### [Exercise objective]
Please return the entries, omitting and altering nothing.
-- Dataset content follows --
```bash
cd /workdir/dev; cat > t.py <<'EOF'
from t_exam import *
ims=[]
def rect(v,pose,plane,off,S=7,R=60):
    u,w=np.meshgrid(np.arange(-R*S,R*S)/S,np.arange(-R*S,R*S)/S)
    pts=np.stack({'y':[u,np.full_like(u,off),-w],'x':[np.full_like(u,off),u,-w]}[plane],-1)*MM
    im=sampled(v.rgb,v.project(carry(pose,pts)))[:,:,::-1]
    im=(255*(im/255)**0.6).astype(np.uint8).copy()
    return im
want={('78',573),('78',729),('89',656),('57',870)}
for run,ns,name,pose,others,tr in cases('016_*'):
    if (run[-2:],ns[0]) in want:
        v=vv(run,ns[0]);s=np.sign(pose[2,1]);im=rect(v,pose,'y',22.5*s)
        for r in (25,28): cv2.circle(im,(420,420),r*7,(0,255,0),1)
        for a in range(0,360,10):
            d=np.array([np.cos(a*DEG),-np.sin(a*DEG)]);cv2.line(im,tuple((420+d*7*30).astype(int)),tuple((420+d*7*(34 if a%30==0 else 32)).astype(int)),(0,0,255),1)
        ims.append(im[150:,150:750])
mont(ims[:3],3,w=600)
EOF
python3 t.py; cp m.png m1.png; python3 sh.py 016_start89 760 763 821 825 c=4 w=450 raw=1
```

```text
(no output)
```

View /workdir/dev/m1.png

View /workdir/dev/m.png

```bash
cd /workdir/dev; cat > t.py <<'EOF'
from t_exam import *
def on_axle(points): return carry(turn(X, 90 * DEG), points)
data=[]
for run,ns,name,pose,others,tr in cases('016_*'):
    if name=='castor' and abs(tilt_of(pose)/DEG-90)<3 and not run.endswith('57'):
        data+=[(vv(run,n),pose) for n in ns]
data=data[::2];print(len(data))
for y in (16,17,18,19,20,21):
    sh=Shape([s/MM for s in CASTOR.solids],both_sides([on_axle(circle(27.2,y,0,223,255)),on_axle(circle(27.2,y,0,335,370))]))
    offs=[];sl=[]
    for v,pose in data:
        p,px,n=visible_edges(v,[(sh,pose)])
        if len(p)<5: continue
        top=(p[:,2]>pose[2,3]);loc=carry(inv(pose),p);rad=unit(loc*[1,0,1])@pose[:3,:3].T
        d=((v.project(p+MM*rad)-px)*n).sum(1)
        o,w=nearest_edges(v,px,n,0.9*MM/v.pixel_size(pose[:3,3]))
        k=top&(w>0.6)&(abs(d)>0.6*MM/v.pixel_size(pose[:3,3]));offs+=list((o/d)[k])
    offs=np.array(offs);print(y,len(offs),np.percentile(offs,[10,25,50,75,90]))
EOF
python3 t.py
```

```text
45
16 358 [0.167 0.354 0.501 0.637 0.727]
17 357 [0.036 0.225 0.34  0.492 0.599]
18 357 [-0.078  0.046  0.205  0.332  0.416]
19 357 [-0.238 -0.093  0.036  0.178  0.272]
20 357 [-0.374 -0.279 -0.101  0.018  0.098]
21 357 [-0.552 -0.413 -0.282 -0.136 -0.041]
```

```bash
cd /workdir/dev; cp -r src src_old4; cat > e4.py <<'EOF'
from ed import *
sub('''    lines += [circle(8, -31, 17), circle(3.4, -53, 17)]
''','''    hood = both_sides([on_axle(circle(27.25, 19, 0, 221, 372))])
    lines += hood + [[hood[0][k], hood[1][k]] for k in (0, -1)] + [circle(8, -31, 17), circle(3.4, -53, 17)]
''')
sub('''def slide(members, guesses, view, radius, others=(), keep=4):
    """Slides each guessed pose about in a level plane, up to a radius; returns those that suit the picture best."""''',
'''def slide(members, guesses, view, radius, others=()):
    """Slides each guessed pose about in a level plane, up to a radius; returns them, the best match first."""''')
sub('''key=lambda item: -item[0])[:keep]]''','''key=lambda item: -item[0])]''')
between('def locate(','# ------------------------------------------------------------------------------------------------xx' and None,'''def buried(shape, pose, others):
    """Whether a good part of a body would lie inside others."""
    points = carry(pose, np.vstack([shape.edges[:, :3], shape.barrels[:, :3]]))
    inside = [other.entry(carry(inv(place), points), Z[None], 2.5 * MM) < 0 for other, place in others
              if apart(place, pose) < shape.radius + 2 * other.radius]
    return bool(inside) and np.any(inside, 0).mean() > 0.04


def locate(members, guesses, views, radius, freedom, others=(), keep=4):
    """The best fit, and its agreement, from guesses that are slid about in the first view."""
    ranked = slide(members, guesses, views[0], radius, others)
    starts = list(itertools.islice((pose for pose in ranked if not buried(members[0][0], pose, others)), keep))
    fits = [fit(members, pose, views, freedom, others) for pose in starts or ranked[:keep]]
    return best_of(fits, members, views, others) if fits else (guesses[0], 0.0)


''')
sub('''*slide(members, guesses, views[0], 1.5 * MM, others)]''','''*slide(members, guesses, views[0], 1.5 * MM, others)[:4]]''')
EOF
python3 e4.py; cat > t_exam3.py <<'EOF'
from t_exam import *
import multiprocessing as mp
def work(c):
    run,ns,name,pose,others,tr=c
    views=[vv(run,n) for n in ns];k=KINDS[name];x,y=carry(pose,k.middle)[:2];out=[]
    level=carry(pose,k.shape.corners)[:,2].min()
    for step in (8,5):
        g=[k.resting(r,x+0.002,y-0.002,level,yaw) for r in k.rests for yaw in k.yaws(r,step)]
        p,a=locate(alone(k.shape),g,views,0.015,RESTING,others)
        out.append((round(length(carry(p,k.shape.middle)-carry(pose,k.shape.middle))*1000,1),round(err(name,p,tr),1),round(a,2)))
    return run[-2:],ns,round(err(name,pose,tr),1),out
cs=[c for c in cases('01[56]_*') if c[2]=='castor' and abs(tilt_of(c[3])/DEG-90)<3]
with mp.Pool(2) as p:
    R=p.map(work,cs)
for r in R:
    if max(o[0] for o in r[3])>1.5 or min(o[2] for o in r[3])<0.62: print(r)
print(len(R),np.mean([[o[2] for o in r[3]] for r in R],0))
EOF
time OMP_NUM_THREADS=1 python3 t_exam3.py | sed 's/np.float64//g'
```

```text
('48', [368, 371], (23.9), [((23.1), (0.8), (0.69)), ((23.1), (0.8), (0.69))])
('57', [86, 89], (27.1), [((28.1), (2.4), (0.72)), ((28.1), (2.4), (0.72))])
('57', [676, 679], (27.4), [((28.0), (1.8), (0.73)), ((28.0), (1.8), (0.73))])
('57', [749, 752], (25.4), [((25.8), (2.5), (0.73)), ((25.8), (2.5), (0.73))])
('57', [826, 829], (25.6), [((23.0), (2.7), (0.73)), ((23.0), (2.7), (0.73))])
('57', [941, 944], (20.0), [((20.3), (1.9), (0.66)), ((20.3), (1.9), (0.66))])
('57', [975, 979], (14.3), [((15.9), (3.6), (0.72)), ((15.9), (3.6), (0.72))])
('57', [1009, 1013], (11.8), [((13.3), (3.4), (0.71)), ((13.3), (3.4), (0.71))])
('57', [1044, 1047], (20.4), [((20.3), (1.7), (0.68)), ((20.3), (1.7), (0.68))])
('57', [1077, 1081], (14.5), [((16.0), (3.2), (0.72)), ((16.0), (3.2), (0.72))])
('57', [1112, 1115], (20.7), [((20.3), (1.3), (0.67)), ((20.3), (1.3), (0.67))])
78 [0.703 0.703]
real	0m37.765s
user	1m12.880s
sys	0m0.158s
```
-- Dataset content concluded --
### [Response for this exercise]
```bash
cd /workdir/dev; cat > t.py <<'EOF'
from t_exam import *
ims=[]
def rect(v,pose,plane,off,S=7,R=60):
    u,w=np.meshgrid(np.arange(-R*S,R*S)/S,np.arange(-R*S,R*S)/S)
    pts=np.stack({'y':[u,np.full_like(u,off),-w],'x':[np.full_like(u,off),u,-w]}[plane],-1)*MM
    im=sampled(v.rgb,v.project(carry(pose,pts)))[:,:,::-1]
    im=(255*(im/255)**0.6).astype(np.uint8).copy()
    return im
want={('78',573),('78',729),('89',656),('57',870)}
for run,ns,name,pose,others,tr in cases('016_*'):
    if (run[-2:],ns[0]) in want:
        v=vv(run,ns[0]);s=np.sign(pose[2,1]);im=rect(v,pose,'y',22.5*s)
        for r in (25,28): cv2.circle(im,(420,420),r*7,(0,255,0),1)
        for a in range(0,360,10):
            d=np.array([np.cos(a*DEG),-np.sin(a*DEG)]);cv2.line(im,tuple((420+d*7*30).astype(int)),tuple((420+d*7*(34 if a%30==0 else 32)).astype(int)),(0,0,255),1)
        ims.append(im[150:,150:750])
mont(ims[:3],3,w=600)
EOF
python3 t.py; cp m.png m1.png; python3 sh.py 016_start89 760 763 821 825 c=4 w=450 raw=1
```

```text
(no output)
```

View /workdir/dev/m1.png

View /workdir/dev/m.png

```bash
cd /workdir/dev; cat > t.py <<'EOF'
from t_exam import *
def on_axle(points): return carry(turn(X, 90 * DEG), points)
data=[]
for run,ns,name,pose,others,tr in cases('016_*'):
    if name=='castor' and abs(tilt_of(pose)/DEG-90)<3 and not run.endswith('57'):
        data+=[(vv(run,n),pose) for n in ns]
data=data[::2];print(len(data))
for y in (16,17,18,19,20,21):
    sh=Shape([s/MM for s in CASTOR.solids],both_sides([on_axle(circle(27.2,y,0,223,255)),on_axle(circle(27.2,y,0,335,370))]))
    offs=[];sl=[]
    for v,pose in data:
        p,px,n=visible_edges(v,[(sh,pose)])
        if len(p)<5: continue
        top=(p[:,2]>pose[2,3]);loc=carry(inv(pose),p);rad=unit(loc*[1,0,1])@pose[:3,:3].T
        d=((v.project(p+MM*rad)-px)*n).sum(1)
        o,w=nearest_edges(v,px,n,0.9*MM/v.pixel_size(pose[:3,3]))
        k=top&(w>0.6)&(abs(d)>0.6*MM/v.pixel_size(pose[:3,3]));offs+=list((o/d)[k])
    offs=np.array(offs);print(y,len(offs),np.percentile(offs,[10,25,50,75,90]))
EOF
python3 t.py
```

```text
45
16 358 [0.167 0.354 0.501 0.637 0.727]
17 357 [0.036 0.225 0.34  0.492 0.599]
18 357 [-0.078  0.046  0.205  0.332  0.416]
19 357 [-0.238 -0.093  0.036  0.178  0.272]
20 357 [-0.374 -0.279 -0.101  0.018  0.098]
21 357 [-0.552 -0.413 -0.282 -0.136 -0.041]
```

```bash
cd /workdir/dev; cp -r src src_old4; cat > e4.py <<'EOF'
from ed import *
sub('''    lines += [circle(8, -31, 17), circle(3.4, -53, 17)]
''','''    hood = both_sides([on_axle(circle(27.25, 19, 0, 221, 372))])
    lines += hood + [[hood[0][k], hood[1][k]] for k in (0, -1)] + [circle(8, -31, 17), circle(3.4, -53, 17)]
''')
sub('''def slide(members, guesses, view, radius, others=(), keep=4):
    """Slides each guessed pose about in a level plane, up to a radius; returns those that suit the picture best."""''',
'''def slide(members, guesses, view, radius, others=()):
    """Slides each guessed pose about in a level plane, up to a radius; returns them, the best match first."""''')
sub('''key=lambda item: -item[0])[:keep]]''','''key=lambda item: -item[0])]''')
between('def locate(','# ------------------------------------------------------------------------------------------------xx' and None,'''def buried(shape, pose, others):
    """Whether a good part of a body would lie inside others."""
    points = carry(pose, np.vstack([shape.edges[:, :3], shape.barrels[:, :3]]))
    inside = [other.entry(carry(inv(place), points), Z[None], 2.5 * MM) < 0 for other, place in others
              if apart(place, pose) < shape.radius + 2 * other.radius]
    return bool(inside) and np.any(inside, 0).mean() > 0.04


def locate(members, guesses, views, radius, freedom, others=(), keep=4):
    """The best fit, and its agreement, from guesses that are slid about in the first view."""
    ranked = slide(members, guesses, views[0], radius, others)
    starts = list(itertools.islice((pose for pose in ranked if not buried(members[0][0], pose, others)), keep))
    fits = [fit(members, pose, views, freedom, others) for pose in starts or ranked[:keep]]
    return best_of(fits, members, views, others) if fits else (guesses[0], 0.0)


''')
sub('''*slide(members, guesses, views[0], 1.5 * MM, others)]''','''*slide(members, guesses, views[0], 1.5 * MM, others)[:4]]''')
EOF
python3 e4.py; cat > t_exam3.py <<'EOF'
from t_exam import *
import multiprocessing as mp
def work(c):
    run,ns,name,pose,others,tr=c
    views=[vv(run,n) for n in ns];k=KINDS[name];x,y=carry(pose,k.middle)[:2];out=[]
    level=carry(pose,k.shape.corners)[:,2].min()
    for step in (8,5):
        g=[k.resting(r,x+0.002,y-0.002,level,yaw) for r in k.rests for yaw in k.yaws(r,step)]
        p,a=locate(alone(k.shape),g,views,0.015,RESTING,others)
        out.append((round(length(carry(p,k.shape.middle)-carry(pose,k.shape.middle))*1000,1),round(err(name,p,tr),1),round(a,2)))
    return run[-2:],ns,round(err(name,pose,tr),1),out
cs=[c for c in cases('01[56]_*') if c[2]=='castor' and abs(tilt_of(c[3])/DEG-90)<3]
with mp.Pool(2) as p:
    R=p.map(work,cs)
for r in R:
    if max(o[0] for o in r[3])>1.5 or min(o[2] for o in r[3])<0.62: print(r)
print(len(R),np.mean([[o[2] for o in r[3]] for r in R],0))
EOF
time OMP_NUM_THREADS=1 python3 t_exam3.py | sed 's/np.float64//g'
```

```text
('48', [368, 371], (23.9), [((23.1), (0.8), (0.69)), ((23.1), (0.8), (0.69))])
('57', [86, 89], (27.1), [((28.1), (2.4), (0.72)), ((28.1), (2.4), (0.72))])
('57', [676, 679], (27.4), [((28.0), (1.8), (0.73)), ((28.0), (1.8), (0.73))])
('57', [749, 752], (25.4), [((25.8), (2.5), (0.73)), ((25.8), (2.5), (0.73))])
('57', [826, 829], (25.6), [((23.0), (2.7), (0.73)), ((23.0), (2.7), (0.73))])
('57', [941, 944], (20.0), [((20.3), (1.9), (0.66)), ((20.3), (1.9), (0.66))])
('57', [975, 979], (14.3), [((15.9), (3.6), (0.72)), ((15.9), (3.6), (0.72))])
('57', [1009, 1013], (11.8), [((13.3), (3.4), (0.71)), ((13.3), (3.4), (0.71))])
('57', [1044, 1047], (20.4), [((20.3), (1.7), (0.68)), ((20.3), (1.7), (0.68))])
('57', [1077, 1081], (14.5), [((16.0), (3.2), (0.72)), ((16.0), (3.2), (0.72))])
('57', [1112, 1115], (20.7), [((20.3), (1.3), (0.67)), ((20.3), (1.3), (0.67))])
78 [0.703 0.703]
real	0m37.765s
user	1m12.880s
sys	0m0.158s
```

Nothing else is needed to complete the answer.